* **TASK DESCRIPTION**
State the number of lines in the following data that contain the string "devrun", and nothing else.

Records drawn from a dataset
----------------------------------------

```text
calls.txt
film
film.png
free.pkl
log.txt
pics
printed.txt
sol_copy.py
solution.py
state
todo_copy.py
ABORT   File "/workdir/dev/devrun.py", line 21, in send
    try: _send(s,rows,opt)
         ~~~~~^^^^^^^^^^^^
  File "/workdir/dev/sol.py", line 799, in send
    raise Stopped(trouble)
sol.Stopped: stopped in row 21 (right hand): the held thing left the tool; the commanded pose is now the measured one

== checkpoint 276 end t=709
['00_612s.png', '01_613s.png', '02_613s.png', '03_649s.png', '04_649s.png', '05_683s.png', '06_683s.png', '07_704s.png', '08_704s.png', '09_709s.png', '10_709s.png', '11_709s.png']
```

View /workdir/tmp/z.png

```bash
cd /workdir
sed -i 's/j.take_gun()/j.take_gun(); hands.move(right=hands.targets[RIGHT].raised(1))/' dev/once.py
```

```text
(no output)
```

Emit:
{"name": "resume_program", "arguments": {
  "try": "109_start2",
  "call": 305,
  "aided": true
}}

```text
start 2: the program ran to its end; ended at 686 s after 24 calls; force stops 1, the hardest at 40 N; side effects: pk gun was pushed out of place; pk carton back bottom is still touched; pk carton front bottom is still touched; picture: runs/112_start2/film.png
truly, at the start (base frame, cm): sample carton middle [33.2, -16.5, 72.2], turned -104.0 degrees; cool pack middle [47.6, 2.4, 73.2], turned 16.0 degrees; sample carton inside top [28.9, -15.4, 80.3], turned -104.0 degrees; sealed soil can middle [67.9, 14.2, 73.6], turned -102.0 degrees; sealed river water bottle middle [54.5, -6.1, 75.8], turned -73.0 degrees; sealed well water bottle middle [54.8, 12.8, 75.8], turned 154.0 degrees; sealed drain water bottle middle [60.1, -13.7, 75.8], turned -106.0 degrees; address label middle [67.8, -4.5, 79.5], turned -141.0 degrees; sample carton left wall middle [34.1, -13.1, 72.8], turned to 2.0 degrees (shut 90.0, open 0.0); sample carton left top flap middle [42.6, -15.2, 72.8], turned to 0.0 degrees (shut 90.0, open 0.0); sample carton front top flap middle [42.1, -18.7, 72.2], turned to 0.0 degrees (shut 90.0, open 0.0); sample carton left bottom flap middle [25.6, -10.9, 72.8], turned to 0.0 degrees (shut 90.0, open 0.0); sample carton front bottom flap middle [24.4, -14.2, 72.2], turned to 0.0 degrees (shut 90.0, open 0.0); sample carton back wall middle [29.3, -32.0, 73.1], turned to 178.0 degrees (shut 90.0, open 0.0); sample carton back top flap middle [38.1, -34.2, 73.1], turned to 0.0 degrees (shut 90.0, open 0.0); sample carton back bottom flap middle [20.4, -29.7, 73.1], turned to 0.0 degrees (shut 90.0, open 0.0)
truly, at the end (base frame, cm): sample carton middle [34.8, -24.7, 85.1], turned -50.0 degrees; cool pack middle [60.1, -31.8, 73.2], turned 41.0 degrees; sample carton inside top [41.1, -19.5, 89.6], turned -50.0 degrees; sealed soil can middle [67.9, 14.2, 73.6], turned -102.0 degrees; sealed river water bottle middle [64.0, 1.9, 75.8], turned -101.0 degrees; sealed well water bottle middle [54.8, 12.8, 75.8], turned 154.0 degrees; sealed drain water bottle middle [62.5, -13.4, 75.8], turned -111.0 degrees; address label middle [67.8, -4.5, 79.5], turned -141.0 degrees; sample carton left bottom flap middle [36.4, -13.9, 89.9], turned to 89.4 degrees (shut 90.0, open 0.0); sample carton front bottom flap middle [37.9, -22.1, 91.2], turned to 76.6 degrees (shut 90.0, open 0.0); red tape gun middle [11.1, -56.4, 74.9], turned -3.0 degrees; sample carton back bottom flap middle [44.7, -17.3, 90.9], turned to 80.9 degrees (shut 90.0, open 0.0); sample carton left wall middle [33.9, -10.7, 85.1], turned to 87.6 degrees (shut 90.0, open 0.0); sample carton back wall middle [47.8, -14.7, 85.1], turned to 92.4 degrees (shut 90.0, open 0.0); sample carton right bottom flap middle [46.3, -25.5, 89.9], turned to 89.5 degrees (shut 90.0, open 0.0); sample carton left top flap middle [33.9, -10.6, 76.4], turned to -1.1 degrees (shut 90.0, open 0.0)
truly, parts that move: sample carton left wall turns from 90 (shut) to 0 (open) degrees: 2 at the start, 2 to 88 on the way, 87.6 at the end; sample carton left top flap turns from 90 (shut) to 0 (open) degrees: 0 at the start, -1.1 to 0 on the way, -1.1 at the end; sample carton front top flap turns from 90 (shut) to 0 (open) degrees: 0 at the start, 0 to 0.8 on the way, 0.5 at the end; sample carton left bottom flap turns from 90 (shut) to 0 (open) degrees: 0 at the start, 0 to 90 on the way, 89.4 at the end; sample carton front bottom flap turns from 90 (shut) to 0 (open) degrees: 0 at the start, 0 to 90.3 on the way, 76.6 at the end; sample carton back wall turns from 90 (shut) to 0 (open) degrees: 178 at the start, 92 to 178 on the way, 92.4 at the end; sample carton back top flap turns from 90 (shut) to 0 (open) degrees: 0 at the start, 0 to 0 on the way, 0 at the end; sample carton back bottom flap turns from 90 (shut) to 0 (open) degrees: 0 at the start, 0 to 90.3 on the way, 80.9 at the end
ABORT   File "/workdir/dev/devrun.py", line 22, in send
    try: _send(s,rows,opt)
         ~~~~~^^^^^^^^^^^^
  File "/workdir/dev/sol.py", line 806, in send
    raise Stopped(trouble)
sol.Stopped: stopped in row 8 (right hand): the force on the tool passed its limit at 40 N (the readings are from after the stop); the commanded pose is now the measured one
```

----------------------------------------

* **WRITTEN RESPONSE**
2